Born and raised in Philadelphia, Michael says he had little interest in computers until his sophomore year at the city's Drexel University in the early 1980s. After a visit by the late Steve Jobs to the college, everyone bought a computer from Apple.

“Suddenly, I was like, ‘How do these things work?’” Michael says. “So I headed headlong into software.”
Switching his major college course from electrical engineering to computer science set him on an entrepreneurial career path in the technology sector.
After graduating, Michael's first business venture was a software system for investors that studied past stock market conditions to try to predict future performance. It was called Reality Online, and was eventually purchased by the business information company Reuters.
He then obtained a master's degree in business administration from the Wharton School of the University of Pennsylvania and moved to Silicon Valley.
Among other companies he successfully developed and sold were a software system for early portable computers, called Pensoft, and the online money exchange company Dotbank.

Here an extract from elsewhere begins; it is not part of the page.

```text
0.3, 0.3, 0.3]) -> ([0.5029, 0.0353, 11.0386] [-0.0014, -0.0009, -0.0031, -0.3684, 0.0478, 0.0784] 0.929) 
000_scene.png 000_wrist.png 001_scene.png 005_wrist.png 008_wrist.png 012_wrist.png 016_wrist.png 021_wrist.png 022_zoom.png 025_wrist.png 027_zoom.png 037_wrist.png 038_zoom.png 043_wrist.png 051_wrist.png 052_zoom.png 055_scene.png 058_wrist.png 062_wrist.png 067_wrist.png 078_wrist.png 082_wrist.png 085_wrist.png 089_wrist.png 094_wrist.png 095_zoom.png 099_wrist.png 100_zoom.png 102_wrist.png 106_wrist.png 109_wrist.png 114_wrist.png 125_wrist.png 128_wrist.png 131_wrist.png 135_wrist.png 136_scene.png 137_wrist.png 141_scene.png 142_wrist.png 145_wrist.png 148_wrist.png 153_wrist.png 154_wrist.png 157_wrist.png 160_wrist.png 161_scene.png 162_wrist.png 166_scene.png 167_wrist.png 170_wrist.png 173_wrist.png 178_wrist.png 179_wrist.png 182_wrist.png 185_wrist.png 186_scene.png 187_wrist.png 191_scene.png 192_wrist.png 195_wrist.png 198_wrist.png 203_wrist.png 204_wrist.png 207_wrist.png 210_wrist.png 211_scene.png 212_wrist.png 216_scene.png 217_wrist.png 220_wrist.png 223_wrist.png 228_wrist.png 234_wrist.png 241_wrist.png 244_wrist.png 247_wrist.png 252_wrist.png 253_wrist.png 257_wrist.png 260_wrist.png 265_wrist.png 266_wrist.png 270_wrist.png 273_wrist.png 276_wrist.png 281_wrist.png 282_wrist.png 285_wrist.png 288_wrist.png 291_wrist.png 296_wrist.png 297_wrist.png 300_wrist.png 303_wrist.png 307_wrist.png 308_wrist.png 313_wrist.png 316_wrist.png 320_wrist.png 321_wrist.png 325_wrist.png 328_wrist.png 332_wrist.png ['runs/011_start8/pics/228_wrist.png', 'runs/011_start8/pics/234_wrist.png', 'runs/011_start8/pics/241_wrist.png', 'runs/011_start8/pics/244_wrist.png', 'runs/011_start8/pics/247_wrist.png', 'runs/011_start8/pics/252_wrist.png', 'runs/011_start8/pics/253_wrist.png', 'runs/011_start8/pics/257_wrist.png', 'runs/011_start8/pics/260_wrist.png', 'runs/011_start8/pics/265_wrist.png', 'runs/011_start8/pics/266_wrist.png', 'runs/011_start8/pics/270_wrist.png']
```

However, he lived in California, America's main wine-growing state, and did not like American wine.
“I didn't think I liked wine when I was younger, because I didn't like American things,” he says. “It's often too heavy, too sweet, too alcoholic.
“Then I went to Europe for the first time when I was 28, and tried French wine for the first time. That was a huge revelation.”
“French wines are much more elegant, much more mineral, much more traditional. It's night and day.”
“Then in 2012, we (my wife and I) moved to Paris for a year, just to take a break, and I started looking more intensely at doing something in wine in France. We went to Burgundy, and I thought to myself ‘This is it, this is ground zero, this is it. Standard. “I really liked the wines of Burgundy.”
The Burgundy region is home to some of the world's most valuable and expensive wines, producing mostly white wines made from Chardonnay grapes, and red wines made from Pinot Noir. Wineries and vineyards are often very small, with some producers having a few rows or plots of vines here and there.

The area is located about 300 kilometers (180 miles) southeast of Paris, and until recent years was unofficially closed to foreign investment because the current French owners get first refusal on any nearby wineries, vineyards and plots of land offered for sale. They are mostly cut off.
For this reason, foreign investment in French wine has historically been focused on the larger Bordeaux region, near the Atlantic coast in the country's southwest.
Michael was able to purchase Chateau de Pommard, and become the first American to buy a winery in Burgundy, thanks to a bit of luck – the previous owner had established the company he controlled in Luxembourg rather than France.
He now divides his time between Burgundy and Silicon Valley. “It's fun to go back and forth and experience two completely different worlds,” he says.
Since Michael invested in Burgundy, another American has followed suit – billionaire sportsman Stan Kroenke, owner of the American football team Los Angeles Rams and the English club Arsenal.


Tom Ashworth, chief executive of UK wine merchants Yap Brothers, says there is growing international interest in buying the best wineries in the Burgundy region, because the wines produced by these companies have risen in global popularity in recent years.
“It's not very surprising that while wine investors have shifted their attention from buying Bordeaux to Burgundy bottles over the past decade, billionaires are snapping up the ranges themselves,” says Ashworth.
He adds that it also helps that Burgundy's most famous sub-region – the Côte d'Or – is much more beautiful than the main vineyard region of Bordeaux.
But if Michael had to choose just one region – Silicon Valley or Burgundy – which region would he choose?
“They're like chocolate and peanut butter, and I love them both,” he says.